The darker side of nonprofits: when charities and social welfare groups become political slush funds.

AuthorMeier, Robert Paul

INTRODUCTION: CLINTON'S BILTMORE BONANZA

The 1996 general election was only two weeks away.(1) Many of Florida's Democratic faithful had gathered at the Biltmore Hotel in Coral Gables for a prominent fundraiser.(2) This was their mission: to provide Democratic candidate President Bill Clinton with a final surge of cash to send him coasting to a second term in the White House. The price of admission that night was $1,500.(3) And at least one person, Warren Meddoff, intended to help contribute much, much more.

After briefly speaking at the fundraiser, Clinton was making his way through the "crush" of attendees when Meddoff handed him a business card.(4) Clinton "took two [more] steps" and stopped in his tracks.(5) Glancing at the card, he had read a simple message handwritten by Meddoff: "`I have an associate that [sic] is interested in donating $5 million to your campaign.'"(6) The amount offered was equivalent to 3,300 additional guests rushing into the fundraiser.
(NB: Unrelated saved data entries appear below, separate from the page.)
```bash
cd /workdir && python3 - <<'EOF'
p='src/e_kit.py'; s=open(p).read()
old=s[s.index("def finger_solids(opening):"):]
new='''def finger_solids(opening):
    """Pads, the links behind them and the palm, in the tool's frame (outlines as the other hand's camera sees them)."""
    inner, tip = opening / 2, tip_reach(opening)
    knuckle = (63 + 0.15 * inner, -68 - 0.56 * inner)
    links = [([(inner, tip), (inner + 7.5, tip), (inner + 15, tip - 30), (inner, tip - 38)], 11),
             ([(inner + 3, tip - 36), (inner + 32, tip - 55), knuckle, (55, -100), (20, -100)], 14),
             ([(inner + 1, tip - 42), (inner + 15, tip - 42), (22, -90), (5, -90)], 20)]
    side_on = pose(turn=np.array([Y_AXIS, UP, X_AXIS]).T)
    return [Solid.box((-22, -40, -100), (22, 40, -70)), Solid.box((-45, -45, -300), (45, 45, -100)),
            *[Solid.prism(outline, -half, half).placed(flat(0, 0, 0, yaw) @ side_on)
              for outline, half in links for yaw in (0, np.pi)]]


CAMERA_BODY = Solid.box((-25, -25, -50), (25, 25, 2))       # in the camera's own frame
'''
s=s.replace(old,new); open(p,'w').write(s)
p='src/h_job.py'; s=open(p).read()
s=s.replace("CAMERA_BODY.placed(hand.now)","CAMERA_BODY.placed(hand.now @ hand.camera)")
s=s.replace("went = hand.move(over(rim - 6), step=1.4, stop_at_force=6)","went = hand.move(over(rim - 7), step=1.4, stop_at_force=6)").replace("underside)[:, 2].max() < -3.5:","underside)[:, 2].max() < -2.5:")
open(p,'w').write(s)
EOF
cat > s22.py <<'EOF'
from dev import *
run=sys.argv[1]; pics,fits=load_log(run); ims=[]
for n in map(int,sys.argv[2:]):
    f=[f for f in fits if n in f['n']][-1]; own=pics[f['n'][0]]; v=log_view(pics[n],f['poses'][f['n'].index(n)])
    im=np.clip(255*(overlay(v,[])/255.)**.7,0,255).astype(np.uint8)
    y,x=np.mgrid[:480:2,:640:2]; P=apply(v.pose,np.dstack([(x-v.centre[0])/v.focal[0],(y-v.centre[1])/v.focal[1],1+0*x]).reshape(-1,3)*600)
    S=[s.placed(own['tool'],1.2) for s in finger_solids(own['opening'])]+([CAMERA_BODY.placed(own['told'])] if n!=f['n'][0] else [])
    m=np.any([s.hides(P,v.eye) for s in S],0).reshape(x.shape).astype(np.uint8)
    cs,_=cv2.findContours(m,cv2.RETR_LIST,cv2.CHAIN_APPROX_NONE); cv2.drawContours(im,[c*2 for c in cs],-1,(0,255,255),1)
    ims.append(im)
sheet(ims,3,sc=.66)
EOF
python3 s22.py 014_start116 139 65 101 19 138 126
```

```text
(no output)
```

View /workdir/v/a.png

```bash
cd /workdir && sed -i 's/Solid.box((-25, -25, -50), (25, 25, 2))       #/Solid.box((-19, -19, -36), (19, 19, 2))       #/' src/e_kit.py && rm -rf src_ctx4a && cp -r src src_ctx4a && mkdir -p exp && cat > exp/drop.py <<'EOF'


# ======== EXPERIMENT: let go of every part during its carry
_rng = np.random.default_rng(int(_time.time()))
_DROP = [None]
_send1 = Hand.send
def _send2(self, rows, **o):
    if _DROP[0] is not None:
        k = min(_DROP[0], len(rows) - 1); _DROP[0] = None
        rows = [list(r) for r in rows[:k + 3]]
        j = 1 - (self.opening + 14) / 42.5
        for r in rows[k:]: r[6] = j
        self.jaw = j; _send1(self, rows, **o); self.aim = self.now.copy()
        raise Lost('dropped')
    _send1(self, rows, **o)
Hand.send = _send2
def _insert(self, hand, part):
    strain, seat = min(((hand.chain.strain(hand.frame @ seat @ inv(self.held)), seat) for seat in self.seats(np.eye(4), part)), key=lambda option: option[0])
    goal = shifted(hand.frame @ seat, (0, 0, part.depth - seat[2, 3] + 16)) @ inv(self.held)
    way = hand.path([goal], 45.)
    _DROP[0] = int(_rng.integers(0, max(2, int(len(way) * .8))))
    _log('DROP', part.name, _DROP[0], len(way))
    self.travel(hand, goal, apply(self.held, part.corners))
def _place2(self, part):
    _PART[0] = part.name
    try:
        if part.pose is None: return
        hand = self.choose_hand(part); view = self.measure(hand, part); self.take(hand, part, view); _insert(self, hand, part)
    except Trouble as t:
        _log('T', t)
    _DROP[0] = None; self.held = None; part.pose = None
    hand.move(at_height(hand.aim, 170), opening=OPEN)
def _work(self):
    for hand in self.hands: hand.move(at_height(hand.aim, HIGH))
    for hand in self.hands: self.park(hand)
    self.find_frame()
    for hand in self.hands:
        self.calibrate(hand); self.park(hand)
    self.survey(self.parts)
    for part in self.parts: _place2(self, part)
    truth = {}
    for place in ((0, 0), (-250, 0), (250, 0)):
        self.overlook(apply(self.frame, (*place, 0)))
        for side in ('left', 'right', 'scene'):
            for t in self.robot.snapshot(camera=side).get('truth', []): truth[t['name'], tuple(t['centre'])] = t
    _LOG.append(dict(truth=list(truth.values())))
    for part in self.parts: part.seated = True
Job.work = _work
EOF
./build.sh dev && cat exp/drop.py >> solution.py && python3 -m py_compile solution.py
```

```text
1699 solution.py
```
President Clinton immediately found Meddoff, a stranger until this point, and informed him that a staff member would be in contact.(7)

Four days later, with just ten days left until the general election, White House Deputy Chief of Staff Harold Ickes called Meddoff from Air Force One to discuss the proposed contribution.(8) By now, the offer became even more incredible and completely unprecedented in American politics.(9) Meddoff informed Ickes that a business associate,(10) Bill Morgan, was expecting a "very large sum of money" from a business deal and was willing to donate $5 million initially and another $50 million over the course of the next ten months.(11) The catch was that Meddoff's associate wanted the contributions to President Clinton to be tax deductible.(12) Ickes reportedly replied that there were "tax-favorable" ways of assisting Clinton's reelection campaign.(13)

Later in the week, Ickes called again from Air Force One and informed Meddoff that the Clinton campaign had an "`immediate need for $1.5 million within the next 24 hours.'"(14) Meddoff was unsure if Morgan could obtain the funds that quickly.(15) Still, Meddoff requested that Ickes forward a list of where the money should be sent.(16) Within hours, Ickes, from the President's plane, dictated to a White House staff member a list of four organizations to receive the $1.5 million.(17) The Ickes list was then faxed to Meddoff from the White House.(18)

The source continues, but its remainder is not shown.